Novel, quasi one-dimensional structures, like III-V semiconductor nanowires, may act as key elements in future nanoscaled optoelectronic devices [13]. They offer intriguing electrical and optoelectronic properties and the ability to combine material systems that are impossible in conventional semiconductor layer growth due to lattice mismatch issues [4]. The large surface to volume ratio, which is already utilized in nanowire sensor applications [5, 6], allows to improve light extraction and light collections when compared to planar devices making especially nanowires ideal candidates for light emitters and photo voltaics [79]. However, the future of any semiconductor nanowire technology will inherently rely on their doping capability. Only this way, the control of carrier type and density representing the unique advantage of semiconductors will be available [3]. Unfortunately, the specific parameters for nanowire growth do often not favor the incorporation of doping atoms. Moreover, both n- and p-type doping within the same semiconductor has to be provided for most optoelectronic applications.

There are only a very few publications describing initial doping results of III-V compound semiconductor nanowires with a high charge carrier density. Most of them focus on the material systems InAs [10] and InN [11], which is not astounding since at the surface of these semiconductors, the surface Fermi level is pinned [12] in the conduction band. This effect makes n-type conductivity easy to the expense of difficulties for p-type doping. In other semiconductors like GaAs, the Fermi level at the surface is pinned approximately in the center of the band gap resulting in a substantial surface depletion that may lead to non-conducting nanowires even at elevated doping levels. On the other hand, both a controlled p- and n-type doping might be available. Doping of GaAs nanowires grown by molecular beam epitaxy (MBE) has been demonstrated in different means. LaPierre et al. used Be and Te as p- and n-type dopant precursors [13], while Fontcuberta i Morral et al. pointed out that Si may act as both by just changing the operating temperature during growth [14, 15]. The incorporation of Si and Be into GaAs nanowires was investigated in a further study [16]. Nevertheless, the growth and dopant mechanisms of GaAs nanowires grown by MBE differ to some extend from chemical vapor deposition (CVD) methods, since the growth temperatures of the first-mentioned are usually much higher (500°C < Tg < 650°C). Till now, just in case of InP nanowires, both a successful n- and p-type doping, respectively, have been obtained in the core of untapered III-V nanowires synthesized via metal–organic vapor phase epitaxial (MOVPE) growth. Here, hydrogen sulfide (H2S)/tetraethyl tin (TESn) and diethyl zinc (DEZn)/dimethyl zinc (DMZn) were used as dopant sources [7, 17] in the vapor–liquid solid (VLS) growth mode. p-doping of VLS-grown GaAs nanowires was demonstrated supplying DEZn during MOVPE growth [18], but a study on n-type doping is pending.
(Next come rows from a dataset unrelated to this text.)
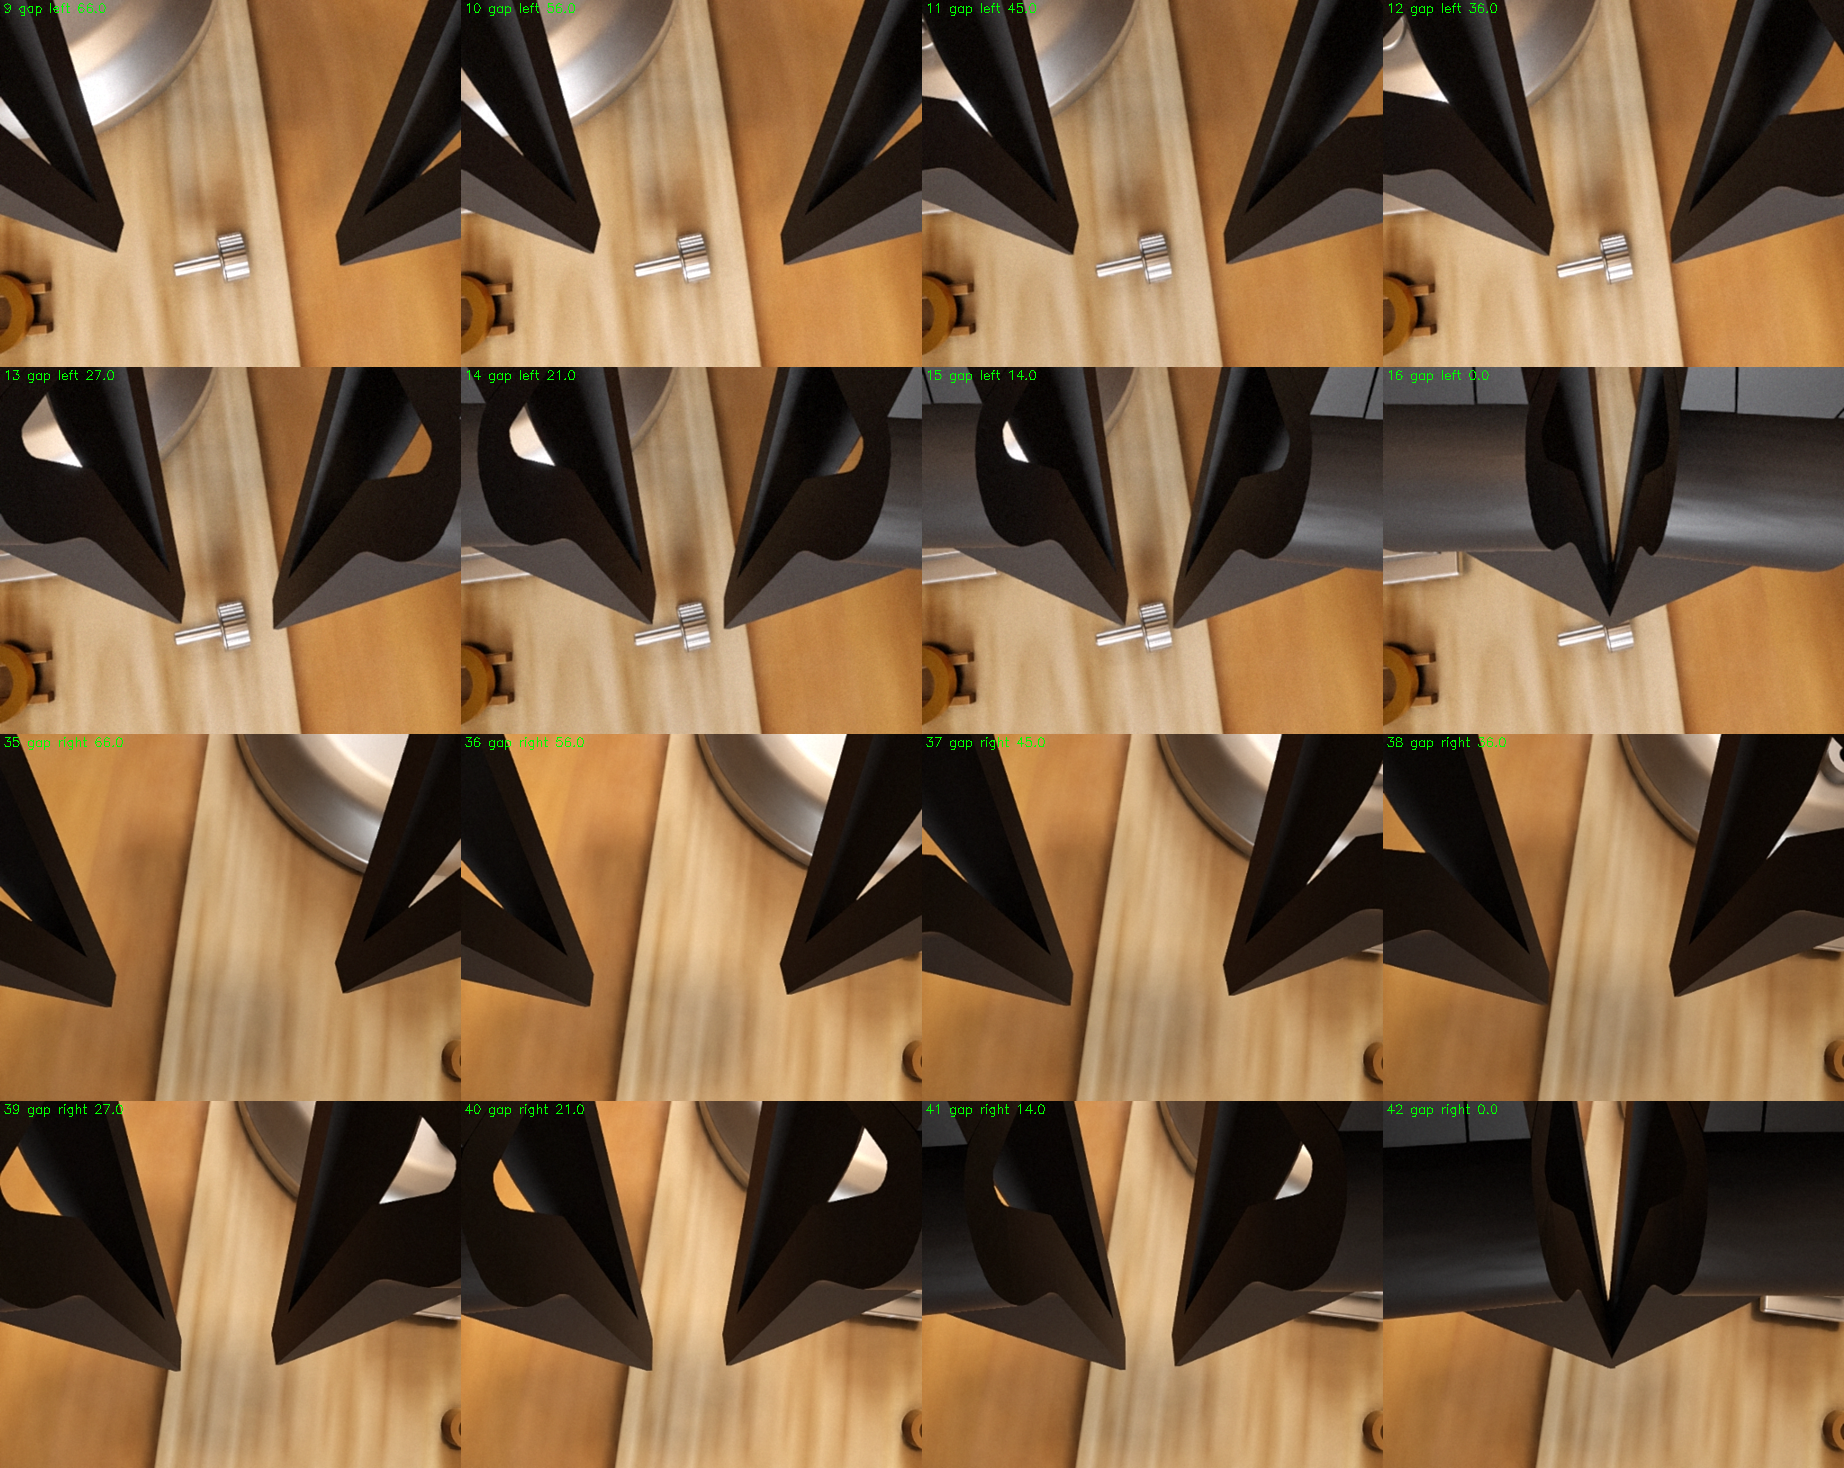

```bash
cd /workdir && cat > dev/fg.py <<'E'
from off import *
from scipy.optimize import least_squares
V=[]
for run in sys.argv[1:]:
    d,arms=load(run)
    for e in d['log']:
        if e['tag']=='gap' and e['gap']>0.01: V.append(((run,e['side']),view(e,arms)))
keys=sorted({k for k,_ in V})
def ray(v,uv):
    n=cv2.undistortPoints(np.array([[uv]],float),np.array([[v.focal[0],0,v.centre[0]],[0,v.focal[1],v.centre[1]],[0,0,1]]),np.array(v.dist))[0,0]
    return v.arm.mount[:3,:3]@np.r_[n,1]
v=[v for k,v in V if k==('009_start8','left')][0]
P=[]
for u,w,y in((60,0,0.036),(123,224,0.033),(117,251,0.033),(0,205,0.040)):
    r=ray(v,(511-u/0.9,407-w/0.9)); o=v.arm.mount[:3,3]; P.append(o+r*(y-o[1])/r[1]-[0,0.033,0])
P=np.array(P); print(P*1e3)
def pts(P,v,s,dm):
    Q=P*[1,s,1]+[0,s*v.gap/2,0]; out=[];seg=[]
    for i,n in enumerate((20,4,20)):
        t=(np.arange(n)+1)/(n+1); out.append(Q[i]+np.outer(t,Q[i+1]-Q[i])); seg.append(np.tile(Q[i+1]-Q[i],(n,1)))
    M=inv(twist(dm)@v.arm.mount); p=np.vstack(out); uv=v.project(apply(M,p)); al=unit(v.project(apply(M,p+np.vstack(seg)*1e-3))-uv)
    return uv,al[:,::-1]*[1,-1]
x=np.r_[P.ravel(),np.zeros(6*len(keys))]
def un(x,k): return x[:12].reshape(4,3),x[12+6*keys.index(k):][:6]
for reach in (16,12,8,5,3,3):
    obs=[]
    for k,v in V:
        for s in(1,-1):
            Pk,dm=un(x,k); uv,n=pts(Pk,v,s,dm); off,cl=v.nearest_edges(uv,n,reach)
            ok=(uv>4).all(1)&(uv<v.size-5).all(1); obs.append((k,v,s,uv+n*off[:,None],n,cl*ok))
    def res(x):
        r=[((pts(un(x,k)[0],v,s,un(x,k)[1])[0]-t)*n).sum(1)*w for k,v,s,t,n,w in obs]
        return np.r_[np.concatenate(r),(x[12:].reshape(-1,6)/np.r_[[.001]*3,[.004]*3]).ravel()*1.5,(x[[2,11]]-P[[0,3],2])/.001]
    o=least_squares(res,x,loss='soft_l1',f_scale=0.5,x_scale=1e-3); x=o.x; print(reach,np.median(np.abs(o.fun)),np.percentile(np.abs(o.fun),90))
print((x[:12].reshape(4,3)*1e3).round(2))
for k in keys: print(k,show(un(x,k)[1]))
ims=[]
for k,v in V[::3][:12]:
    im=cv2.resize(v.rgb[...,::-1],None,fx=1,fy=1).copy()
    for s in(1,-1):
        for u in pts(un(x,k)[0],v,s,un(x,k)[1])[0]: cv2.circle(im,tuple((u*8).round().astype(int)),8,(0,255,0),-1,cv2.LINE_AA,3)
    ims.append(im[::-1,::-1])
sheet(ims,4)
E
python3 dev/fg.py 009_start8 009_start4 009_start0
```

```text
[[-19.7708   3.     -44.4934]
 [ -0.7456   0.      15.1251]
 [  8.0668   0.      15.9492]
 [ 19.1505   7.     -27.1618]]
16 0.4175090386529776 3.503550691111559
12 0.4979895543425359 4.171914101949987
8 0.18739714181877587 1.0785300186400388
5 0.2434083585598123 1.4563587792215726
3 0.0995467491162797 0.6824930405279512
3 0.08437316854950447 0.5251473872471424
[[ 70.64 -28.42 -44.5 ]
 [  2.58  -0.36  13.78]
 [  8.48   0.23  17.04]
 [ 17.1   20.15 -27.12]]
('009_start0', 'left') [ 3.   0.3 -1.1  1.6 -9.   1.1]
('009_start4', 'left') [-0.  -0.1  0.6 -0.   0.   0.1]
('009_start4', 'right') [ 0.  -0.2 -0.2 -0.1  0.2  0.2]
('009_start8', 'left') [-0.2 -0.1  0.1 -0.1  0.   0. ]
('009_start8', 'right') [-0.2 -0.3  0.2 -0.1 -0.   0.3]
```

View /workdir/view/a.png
In this letter, n-type doping of GaAs nanowires grown by VLS using two different precursor materials, ditertiarybutylsilane (DitBuSi) and tetraethyl tin (TESn), is reported. Structural and morphological changes possibly induced by dopant incorporation were analyzed. Ohmic contacts to single n-GaAs nanowires and their electrical measurements are described. The n-type conductivity is proven by measuring the transfer characteristics of fabricated GaAs nanowire field-effect transistors. By adopting a transport model [18], the carrier concentrations of GaAs:Sn wires are estimated in the presence of surface depletion.

Experimental

GaAs nanowires were grown on GaAs (111)B substrates by metal–organic vapor phase (MOVPE) epitaxy in an AIX200 RF system with fully non-gaseous source configuration [19]. Monodisperse as well as polydisperse Au nanoparticles were deposited as growth seeds prior to growth. Monodisperse nanoparticles with a diameter of 150 nm were taken from a colloidal solution. Polydisperse metal seeds for VLS growth of the nanowires were formed by evaporation and subsequent annealing of a thin Au layer of nominally 2.5 nm thickness. The anneal step was carried out at 600°C for 5 min under group-V overpressure and resulted in nanoparticles with diameters from 30 nm to some 100 nm. Nanowires were grown at a total pressure of 50 mbar, using Trimethylgallium (TMGa) and Tertiarybutylarsine (TBAs) as precursors with a constant V/III ratio of 2.5. The total gas flow of 3.4 l/min was provided by N2 as carrier gas, while H2 was used for the bubblers. After the growth start, initiated at 450°C for 3 min, the final growth temperature was adjusted to 400°C, to exclude almost completely additional VS growth on the nanowire side facets [20]. n-doping effect was investigated by an additional TESn (0.02 ≤ IV/III ≤ 0.16) or DitBuSi (IV/III ≤ 0.52) supply.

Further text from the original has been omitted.